Origins of MercExchange v. eBay
The inventions at the heart of the case date back to nearly five months before eBay's launch on Labor Day 1995, when MercExchange founder Tom Woolston filed his first application for a patent describing an "electronic market" for buying and selling goods. That application was initially rejected, according to eBay's brief, though the Patent Office went on to accept it in 1998. According to MercExchange's brief, Woolston, an electrical engineer and patent attorney, drew up a business plan, hired programmers and planned to commercialize his patents.

EBay took notice of Woolston's patents, even approaching MercExchange in 2000 with interest in snapping up its portfolio. But negotiations between the two sides crumbled, as did MercExchange's attempts to raise capital to support its ventures. In September 2001, the firm filed suit against eBay, accusing it of using its patents in its "Buy It Now" feature, which allows shoppers to circumvent the auction process and purchase items at a fixed price.

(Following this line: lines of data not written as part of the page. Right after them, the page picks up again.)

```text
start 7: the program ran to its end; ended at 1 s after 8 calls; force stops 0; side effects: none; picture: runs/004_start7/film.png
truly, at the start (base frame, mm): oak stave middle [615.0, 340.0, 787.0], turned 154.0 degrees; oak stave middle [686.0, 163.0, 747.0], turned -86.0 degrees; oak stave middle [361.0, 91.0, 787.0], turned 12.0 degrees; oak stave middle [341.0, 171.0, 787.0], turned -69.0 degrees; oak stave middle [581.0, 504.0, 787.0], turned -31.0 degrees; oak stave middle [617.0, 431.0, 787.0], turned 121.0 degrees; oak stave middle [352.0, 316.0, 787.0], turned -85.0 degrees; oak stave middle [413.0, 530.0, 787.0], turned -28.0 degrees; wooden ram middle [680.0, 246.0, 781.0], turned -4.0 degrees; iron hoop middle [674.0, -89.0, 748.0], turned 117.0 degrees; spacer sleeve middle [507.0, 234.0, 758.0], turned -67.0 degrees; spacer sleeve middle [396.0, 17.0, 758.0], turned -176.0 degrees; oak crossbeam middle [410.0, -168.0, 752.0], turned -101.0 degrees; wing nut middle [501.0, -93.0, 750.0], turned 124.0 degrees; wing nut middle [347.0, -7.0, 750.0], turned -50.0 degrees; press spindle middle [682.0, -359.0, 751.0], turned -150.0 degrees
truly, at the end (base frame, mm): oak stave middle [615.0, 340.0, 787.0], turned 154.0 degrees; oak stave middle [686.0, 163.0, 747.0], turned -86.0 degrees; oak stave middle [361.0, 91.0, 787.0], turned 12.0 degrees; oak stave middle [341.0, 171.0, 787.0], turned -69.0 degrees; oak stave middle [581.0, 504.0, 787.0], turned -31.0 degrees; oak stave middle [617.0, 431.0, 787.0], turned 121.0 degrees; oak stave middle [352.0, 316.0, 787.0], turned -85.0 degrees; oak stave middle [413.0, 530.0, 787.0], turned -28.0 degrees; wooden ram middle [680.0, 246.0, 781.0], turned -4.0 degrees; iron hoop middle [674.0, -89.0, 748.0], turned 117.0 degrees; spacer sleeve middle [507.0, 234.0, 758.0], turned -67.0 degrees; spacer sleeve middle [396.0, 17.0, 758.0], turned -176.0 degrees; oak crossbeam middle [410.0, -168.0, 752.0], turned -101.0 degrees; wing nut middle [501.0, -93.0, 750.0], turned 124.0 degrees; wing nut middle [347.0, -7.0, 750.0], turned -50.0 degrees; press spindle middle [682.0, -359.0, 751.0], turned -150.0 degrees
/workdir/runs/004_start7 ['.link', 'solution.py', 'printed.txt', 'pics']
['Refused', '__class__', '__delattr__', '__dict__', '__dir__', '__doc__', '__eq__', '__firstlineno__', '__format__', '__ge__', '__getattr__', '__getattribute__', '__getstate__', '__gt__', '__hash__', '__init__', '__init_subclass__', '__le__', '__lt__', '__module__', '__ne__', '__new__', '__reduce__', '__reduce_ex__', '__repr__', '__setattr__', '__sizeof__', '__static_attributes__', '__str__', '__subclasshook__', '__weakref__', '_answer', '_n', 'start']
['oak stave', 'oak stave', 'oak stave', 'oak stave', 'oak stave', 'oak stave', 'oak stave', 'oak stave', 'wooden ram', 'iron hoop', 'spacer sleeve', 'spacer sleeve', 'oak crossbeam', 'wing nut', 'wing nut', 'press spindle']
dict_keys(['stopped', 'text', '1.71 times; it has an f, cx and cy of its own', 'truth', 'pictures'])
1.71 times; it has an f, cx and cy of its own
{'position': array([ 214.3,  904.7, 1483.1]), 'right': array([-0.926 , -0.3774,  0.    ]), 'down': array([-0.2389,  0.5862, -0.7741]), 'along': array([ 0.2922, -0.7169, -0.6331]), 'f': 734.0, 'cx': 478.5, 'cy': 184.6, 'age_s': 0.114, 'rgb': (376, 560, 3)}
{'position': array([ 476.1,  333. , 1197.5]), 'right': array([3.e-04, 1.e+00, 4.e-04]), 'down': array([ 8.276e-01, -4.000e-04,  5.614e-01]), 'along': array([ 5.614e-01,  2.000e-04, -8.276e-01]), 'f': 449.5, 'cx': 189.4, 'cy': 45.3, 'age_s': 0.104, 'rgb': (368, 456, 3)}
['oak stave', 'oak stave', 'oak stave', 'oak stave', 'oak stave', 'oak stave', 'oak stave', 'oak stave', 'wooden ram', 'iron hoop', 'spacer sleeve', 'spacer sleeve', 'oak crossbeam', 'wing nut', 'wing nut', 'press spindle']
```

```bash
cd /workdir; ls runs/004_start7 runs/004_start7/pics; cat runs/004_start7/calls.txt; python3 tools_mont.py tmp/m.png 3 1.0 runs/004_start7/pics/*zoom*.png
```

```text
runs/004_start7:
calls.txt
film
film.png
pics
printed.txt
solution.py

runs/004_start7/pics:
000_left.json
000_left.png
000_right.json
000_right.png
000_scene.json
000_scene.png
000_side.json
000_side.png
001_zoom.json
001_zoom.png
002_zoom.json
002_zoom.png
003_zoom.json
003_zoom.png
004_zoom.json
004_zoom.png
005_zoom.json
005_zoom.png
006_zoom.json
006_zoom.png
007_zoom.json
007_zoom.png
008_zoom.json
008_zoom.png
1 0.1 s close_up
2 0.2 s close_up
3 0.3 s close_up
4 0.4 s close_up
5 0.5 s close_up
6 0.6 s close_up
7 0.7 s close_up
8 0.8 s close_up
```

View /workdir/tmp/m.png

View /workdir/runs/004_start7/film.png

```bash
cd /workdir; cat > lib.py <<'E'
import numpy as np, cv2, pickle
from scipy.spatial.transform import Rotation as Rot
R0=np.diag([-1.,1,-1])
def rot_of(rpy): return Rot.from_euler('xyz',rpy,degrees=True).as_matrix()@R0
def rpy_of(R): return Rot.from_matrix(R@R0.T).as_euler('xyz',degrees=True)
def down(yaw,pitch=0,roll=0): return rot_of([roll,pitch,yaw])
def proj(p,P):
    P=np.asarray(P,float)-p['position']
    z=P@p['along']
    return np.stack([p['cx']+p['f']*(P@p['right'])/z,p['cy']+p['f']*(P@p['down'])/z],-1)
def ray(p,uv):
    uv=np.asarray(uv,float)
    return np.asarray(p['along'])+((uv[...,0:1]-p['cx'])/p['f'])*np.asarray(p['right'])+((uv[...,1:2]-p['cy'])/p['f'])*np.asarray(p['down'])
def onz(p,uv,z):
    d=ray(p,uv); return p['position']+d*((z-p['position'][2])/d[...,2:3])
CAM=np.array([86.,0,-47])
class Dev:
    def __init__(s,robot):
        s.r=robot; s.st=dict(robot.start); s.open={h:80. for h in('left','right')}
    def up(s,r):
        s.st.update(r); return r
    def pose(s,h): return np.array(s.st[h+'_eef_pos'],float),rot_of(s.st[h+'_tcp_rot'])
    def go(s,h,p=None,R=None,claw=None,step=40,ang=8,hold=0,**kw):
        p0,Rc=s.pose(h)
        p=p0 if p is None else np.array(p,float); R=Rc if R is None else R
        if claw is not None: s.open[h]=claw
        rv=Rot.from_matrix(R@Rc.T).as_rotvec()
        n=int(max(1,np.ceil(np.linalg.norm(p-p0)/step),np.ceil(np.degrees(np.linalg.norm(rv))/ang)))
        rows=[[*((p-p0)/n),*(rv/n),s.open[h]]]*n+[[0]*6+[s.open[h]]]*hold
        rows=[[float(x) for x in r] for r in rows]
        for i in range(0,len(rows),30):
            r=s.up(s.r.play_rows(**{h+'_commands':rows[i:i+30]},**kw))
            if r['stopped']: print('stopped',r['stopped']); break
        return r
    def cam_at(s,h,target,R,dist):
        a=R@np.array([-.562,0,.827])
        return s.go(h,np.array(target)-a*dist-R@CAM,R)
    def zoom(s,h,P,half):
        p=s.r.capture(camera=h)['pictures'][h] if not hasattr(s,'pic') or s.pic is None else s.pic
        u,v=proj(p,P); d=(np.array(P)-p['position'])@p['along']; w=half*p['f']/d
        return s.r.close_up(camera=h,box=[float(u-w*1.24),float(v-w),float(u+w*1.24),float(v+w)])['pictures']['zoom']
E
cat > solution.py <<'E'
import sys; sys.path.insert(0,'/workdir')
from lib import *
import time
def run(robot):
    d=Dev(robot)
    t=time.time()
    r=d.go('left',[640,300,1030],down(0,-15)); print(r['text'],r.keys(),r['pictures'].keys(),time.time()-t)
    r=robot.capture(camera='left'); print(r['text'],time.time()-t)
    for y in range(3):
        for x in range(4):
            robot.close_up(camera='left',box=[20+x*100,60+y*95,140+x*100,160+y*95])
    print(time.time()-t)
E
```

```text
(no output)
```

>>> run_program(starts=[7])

A jury found eBay guilty of infringing on two of Woolston's patents in 2003, and the court ordered eBay to pay about $25 million in damages--but decided against issuing a permanent injunction. It cited several factors for justification, including MercExchange's "willingness to license" and nonpractice of its patents and what it termed a "growing concern" from the public over key aspects of the current patent system.

The U.S. Appeals Court for the Federal Circuit found flaws in the lower court's reasoning. It held that a permanent injunction must follow all infringement findings unless cutting off the patent in question would "frustrate an important public need," such as protecting public health. That injunction, however, remained on hold pending eBay's Supreme Court appeal.